Debugging 101
Tips to help you find bugs.
Turn the warning level up and turn on warnings as errors
I know, it can be a pain, but it works. It helps you produce more rhobust, forward compatible, portable code that is syntactically correct on more compilers.
Use assert…
Assert will help you find errors before you even knew there was a problem. It is 100x better if your application tells you exactly where problems are and breaks into the debugger than for your application to crash for the customer. It goes hand in hand with compile time type safety, compiler warnings and static_assert.
…and use if () return
Think of assert as flagging the problem for you to fix and if () return as guarding the application from crashing for the customer.

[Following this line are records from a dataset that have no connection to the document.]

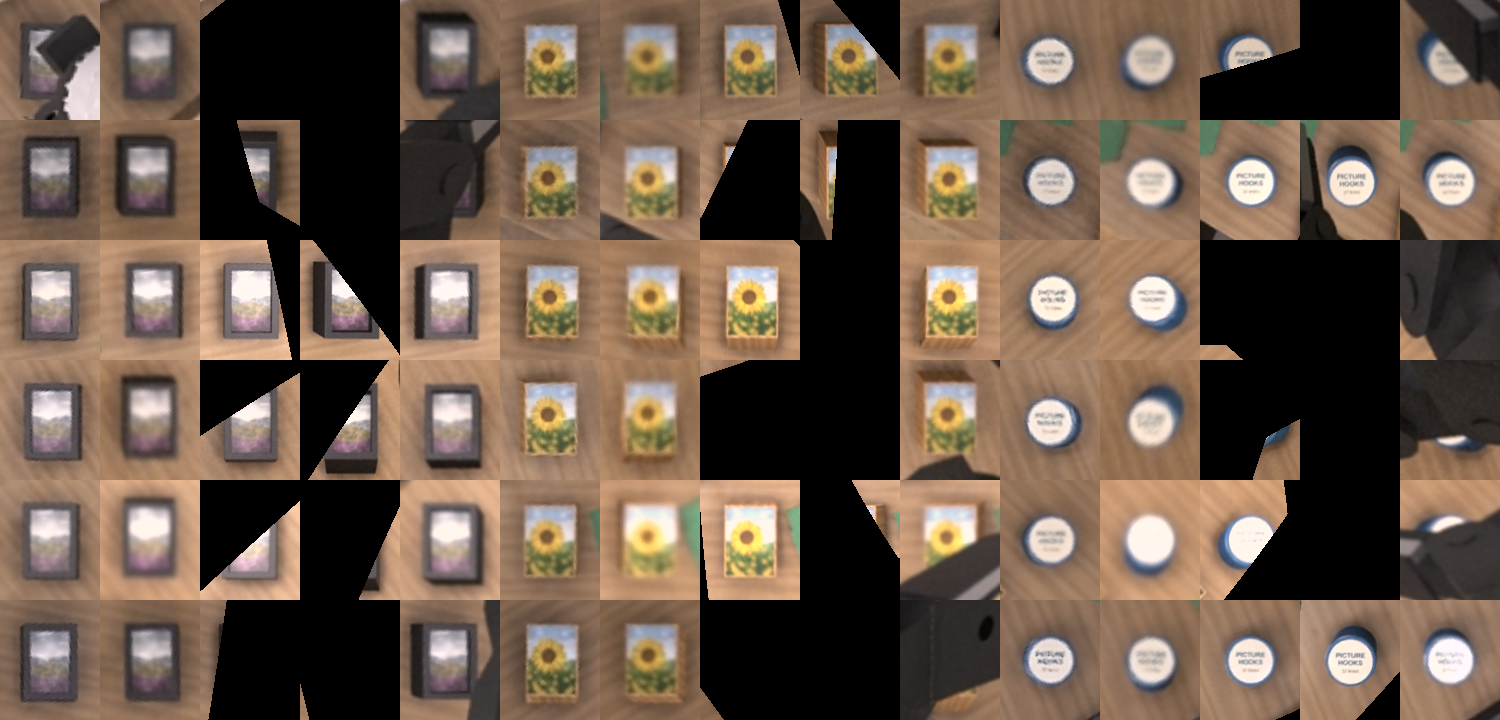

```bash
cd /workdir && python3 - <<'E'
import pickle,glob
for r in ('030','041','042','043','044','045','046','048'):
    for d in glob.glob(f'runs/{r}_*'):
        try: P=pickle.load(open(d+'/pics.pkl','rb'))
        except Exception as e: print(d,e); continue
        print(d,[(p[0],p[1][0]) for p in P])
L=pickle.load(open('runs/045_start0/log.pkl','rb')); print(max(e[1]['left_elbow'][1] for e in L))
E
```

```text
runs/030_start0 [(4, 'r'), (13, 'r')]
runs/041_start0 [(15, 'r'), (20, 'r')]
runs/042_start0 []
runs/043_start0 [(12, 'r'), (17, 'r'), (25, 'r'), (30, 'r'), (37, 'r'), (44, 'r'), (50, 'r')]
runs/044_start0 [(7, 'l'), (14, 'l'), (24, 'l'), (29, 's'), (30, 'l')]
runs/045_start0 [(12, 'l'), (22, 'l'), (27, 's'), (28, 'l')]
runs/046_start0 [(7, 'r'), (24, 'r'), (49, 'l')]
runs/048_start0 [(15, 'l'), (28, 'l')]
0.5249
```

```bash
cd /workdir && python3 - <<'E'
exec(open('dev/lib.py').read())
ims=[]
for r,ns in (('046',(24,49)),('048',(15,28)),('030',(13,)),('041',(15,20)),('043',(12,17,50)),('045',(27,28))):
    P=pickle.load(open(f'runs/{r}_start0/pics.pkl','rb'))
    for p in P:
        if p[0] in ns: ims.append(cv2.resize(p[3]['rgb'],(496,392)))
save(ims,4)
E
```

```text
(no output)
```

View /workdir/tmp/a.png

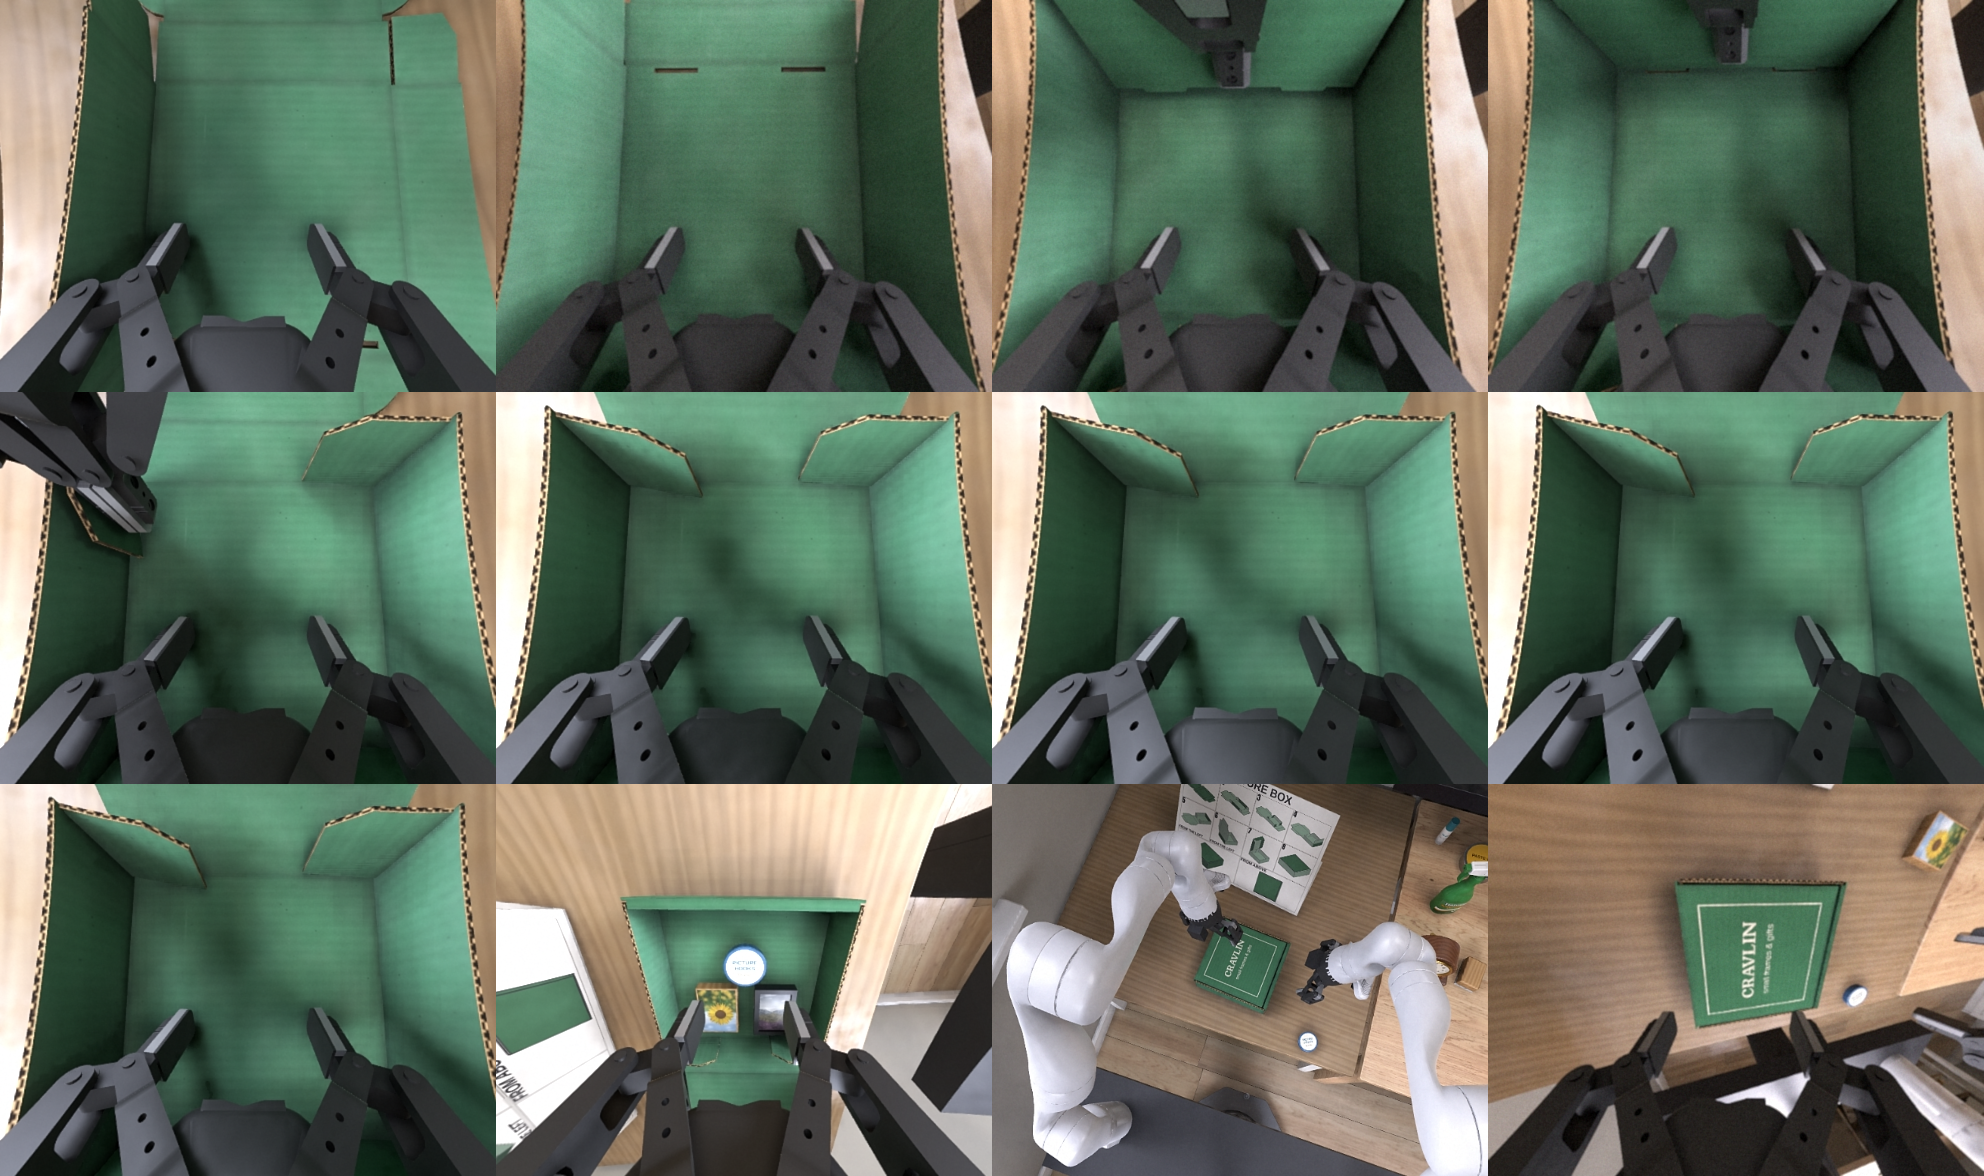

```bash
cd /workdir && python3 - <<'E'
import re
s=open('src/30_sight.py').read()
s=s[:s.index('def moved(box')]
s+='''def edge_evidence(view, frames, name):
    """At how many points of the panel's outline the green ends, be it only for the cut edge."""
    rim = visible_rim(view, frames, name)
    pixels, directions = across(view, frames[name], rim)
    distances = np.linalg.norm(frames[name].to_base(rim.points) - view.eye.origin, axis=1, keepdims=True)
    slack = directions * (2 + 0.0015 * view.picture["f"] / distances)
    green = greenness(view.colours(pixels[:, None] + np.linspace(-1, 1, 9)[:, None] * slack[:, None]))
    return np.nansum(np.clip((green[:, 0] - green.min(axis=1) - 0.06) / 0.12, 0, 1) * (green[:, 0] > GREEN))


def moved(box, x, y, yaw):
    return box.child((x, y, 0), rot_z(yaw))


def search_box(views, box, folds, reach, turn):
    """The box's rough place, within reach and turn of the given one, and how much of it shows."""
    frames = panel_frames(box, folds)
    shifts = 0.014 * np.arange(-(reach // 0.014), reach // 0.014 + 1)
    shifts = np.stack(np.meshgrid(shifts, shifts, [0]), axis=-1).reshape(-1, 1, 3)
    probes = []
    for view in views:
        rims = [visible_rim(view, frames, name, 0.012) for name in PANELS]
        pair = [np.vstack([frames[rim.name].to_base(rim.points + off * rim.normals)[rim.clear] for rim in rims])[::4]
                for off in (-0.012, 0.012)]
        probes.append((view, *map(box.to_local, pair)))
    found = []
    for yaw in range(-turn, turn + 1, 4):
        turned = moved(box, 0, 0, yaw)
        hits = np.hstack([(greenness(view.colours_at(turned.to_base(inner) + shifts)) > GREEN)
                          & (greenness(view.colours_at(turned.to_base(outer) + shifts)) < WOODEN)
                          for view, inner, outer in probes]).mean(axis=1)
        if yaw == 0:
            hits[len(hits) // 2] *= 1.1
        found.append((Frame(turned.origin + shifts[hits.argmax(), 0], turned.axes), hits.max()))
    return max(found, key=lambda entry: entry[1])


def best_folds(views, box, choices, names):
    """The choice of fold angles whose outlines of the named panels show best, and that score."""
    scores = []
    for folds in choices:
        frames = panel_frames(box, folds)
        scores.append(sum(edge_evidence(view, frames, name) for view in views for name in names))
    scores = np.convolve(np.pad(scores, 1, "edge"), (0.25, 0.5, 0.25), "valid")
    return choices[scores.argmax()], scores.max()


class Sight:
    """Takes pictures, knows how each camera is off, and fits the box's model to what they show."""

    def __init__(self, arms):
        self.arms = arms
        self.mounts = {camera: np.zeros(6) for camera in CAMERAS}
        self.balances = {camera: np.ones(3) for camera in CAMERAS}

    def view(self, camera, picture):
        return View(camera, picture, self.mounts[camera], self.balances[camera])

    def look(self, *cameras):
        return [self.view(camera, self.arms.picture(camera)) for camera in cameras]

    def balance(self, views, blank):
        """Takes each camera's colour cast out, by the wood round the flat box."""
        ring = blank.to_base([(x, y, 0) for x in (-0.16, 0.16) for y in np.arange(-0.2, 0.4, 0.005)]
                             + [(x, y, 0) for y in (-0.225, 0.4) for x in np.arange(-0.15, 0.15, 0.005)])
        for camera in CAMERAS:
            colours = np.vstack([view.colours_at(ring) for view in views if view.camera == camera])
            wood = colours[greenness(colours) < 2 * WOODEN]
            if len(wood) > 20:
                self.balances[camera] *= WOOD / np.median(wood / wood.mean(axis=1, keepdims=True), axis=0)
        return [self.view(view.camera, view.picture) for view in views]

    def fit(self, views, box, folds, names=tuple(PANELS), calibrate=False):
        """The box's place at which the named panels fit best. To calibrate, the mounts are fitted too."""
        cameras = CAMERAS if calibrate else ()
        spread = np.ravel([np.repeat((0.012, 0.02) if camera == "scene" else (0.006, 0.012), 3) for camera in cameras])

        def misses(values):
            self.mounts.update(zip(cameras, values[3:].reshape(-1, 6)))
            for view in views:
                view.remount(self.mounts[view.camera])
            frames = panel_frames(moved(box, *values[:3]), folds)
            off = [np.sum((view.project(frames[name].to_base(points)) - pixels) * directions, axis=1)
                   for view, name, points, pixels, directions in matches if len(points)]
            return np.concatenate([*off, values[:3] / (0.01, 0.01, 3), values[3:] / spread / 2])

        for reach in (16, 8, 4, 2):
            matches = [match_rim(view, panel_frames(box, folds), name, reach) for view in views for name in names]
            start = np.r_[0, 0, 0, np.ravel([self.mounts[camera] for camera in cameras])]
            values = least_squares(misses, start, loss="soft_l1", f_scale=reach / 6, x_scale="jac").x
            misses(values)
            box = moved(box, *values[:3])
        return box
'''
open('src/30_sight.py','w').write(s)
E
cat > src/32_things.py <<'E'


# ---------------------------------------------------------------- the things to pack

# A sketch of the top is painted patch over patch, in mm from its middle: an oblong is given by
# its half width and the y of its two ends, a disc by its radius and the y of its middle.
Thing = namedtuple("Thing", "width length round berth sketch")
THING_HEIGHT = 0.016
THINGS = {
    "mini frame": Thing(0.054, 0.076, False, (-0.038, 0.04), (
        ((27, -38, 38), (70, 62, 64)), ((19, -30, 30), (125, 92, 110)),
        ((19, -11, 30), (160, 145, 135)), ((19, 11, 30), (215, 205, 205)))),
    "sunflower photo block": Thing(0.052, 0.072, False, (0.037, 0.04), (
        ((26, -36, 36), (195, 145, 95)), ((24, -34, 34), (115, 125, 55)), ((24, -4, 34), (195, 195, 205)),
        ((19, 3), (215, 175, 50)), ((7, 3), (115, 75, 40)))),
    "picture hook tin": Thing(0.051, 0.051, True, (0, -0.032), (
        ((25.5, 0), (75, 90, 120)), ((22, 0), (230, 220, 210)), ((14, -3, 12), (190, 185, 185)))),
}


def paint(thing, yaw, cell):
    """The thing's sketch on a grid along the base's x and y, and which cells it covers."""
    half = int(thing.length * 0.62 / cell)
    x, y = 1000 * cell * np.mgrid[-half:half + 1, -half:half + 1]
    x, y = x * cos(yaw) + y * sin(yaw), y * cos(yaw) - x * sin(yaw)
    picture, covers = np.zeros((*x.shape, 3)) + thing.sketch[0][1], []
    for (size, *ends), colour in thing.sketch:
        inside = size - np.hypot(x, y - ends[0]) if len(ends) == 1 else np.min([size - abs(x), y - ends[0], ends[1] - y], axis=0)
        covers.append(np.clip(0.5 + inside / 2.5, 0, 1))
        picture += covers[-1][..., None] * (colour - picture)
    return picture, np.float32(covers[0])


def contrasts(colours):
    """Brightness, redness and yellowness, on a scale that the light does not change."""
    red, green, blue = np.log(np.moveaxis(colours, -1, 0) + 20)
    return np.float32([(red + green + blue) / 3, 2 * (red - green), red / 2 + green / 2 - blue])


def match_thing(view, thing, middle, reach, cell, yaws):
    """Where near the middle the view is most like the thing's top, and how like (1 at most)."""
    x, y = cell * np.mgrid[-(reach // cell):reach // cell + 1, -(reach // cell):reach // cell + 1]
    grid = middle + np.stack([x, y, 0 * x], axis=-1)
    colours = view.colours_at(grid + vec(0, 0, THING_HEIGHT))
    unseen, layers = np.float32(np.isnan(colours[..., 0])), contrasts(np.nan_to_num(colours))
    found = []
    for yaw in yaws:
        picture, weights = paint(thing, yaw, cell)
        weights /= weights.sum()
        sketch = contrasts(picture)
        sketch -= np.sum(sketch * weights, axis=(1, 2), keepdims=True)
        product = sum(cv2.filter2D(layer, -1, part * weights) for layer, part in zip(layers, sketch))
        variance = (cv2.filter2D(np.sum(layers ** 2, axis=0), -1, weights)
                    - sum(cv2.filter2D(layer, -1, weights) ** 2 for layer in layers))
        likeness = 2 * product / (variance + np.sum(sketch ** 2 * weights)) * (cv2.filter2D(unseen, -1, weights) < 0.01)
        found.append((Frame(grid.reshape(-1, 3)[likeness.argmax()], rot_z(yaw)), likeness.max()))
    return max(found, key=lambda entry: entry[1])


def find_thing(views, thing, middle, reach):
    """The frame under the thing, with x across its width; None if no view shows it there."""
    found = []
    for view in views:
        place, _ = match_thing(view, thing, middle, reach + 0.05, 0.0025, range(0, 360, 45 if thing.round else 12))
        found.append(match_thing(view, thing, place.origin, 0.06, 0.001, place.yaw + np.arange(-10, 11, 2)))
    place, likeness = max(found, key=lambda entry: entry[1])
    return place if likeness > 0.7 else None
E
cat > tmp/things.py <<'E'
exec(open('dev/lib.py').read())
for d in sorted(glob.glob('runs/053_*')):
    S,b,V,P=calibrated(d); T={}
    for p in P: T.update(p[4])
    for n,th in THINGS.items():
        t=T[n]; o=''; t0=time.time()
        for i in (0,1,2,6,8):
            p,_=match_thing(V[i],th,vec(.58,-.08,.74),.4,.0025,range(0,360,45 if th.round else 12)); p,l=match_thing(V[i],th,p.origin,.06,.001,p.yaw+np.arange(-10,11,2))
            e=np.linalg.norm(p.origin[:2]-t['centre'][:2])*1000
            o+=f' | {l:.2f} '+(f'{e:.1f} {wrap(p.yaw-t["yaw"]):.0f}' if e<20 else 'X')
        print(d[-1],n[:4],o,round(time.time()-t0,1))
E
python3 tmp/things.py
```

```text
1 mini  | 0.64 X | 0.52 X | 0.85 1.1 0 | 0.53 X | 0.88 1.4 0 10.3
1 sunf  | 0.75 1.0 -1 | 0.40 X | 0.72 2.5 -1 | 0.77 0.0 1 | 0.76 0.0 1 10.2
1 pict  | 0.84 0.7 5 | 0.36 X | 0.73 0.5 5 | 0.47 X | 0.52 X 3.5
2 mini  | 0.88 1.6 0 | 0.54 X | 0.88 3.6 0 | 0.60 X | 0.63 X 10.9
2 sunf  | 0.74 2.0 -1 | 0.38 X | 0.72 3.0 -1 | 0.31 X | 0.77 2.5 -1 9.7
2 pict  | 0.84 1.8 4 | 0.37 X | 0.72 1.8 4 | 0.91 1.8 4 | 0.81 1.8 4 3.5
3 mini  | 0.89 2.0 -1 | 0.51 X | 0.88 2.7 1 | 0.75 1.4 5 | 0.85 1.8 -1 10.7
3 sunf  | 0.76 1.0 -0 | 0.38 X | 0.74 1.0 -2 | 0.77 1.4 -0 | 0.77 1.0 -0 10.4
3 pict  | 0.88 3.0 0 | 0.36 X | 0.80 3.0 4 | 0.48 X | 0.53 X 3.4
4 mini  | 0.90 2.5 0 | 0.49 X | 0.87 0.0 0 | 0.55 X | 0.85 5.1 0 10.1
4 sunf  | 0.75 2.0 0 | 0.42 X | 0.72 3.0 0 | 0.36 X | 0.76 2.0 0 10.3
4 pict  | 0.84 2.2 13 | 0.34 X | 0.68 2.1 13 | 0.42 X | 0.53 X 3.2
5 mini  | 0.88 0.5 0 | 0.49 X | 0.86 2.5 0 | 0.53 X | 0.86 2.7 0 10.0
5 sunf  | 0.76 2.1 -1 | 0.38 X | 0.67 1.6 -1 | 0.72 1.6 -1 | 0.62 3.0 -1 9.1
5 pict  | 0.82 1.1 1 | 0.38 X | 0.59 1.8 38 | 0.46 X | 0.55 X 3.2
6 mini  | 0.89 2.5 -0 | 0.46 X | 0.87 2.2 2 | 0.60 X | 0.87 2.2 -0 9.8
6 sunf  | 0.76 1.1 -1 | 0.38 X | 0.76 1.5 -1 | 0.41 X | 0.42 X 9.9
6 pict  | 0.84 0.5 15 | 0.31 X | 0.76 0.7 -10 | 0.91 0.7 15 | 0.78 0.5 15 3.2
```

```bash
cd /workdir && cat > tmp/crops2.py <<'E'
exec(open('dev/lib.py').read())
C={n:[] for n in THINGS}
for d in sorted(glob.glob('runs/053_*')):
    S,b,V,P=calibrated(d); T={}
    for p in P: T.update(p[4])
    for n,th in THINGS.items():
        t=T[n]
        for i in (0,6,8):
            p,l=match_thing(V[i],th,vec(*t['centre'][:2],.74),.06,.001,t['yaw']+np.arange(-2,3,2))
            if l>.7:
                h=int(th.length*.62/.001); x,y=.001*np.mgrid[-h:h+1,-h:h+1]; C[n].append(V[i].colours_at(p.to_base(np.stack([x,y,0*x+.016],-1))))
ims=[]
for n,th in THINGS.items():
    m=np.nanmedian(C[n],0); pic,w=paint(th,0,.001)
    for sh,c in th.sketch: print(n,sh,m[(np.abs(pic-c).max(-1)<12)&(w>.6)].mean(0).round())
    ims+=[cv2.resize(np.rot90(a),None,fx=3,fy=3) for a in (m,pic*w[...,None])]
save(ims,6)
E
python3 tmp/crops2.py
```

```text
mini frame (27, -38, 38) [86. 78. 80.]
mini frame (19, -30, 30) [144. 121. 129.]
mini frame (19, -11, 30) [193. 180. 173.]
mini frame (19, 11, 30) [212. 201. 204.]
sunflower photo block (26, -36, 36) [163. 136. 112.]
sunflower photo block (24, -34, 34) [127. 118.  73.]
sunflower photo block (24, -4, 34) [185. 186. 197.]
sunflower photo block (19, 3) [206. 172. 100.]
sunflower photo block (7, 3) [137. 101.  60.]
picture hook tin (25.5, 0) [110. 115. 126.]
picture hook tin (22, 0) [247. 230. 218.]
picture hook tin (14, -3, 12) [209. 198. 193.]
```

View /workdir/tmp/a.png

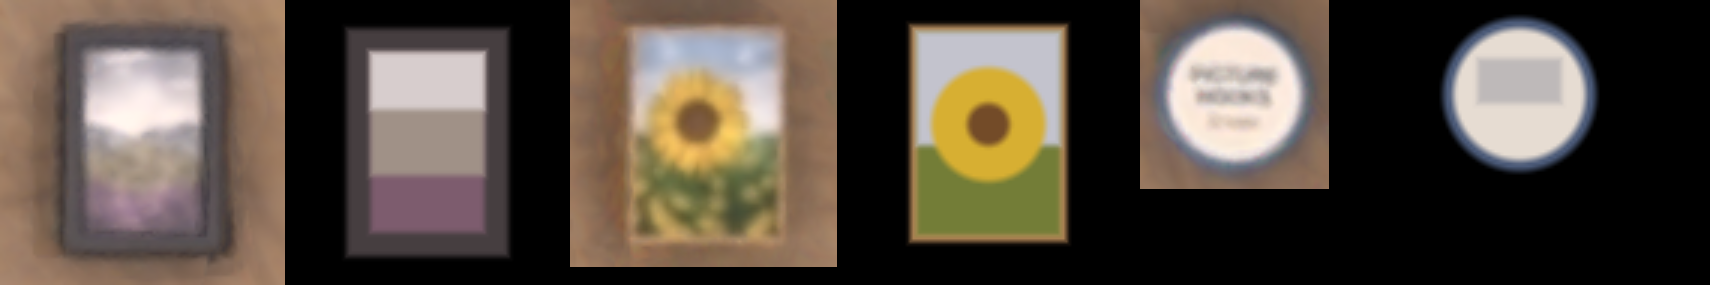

Print to your errors/trace file
It can be easier to read what the application did rather than stepping through it, in some cases it is not possible to step through the code at all; full screen games, embedded devices and drivers for example. Print out variables, function entrance/exit and “I am here” lines.
Simplify
Comment out or remove as much code as possible. Slowly remove lines until you find the offending line. Try different ways of doing the same thing. Read your errors/trace file. If I had a dollar for every time a coworker tells me there is a bug in the library/standard library/compiler/Operating System and it is actually an error in their code and they have ignored a printed error, I would buy a Ferrari, and then I would buy them a pair of spectacles and I would say, “Use these to read these”, and point at the error message.
Write data to files and validate your files
For example XML, HTML, JSON, RSS, KML, PNG, WAV and MP3, can all be written to files and run through third party validation software. You can even setup a unit test to write these to a file and run the validator for you.
Test. Test. Test.
Unit test all new code, try to gradually add unit tests for old code. You can’t reason about a refactoring if you can’t verify that it still works in a range of conditions.
Use STL
It is there for a reason. Millions of developers have used it for almost two decades, hundreds of thousands of eyes have pored over the source code to it. Chances are that it is more capable, less bug ridden and more portable than your hodge podge collection of classes. A large percentage of bugs I have seen are in classes that could be replaced by the STL. Plus developers will “just know” what your code does because they already have experience with STL. Just use it.
Try to avoid Boost
Most of the good stuff from 10 years ago has become standard.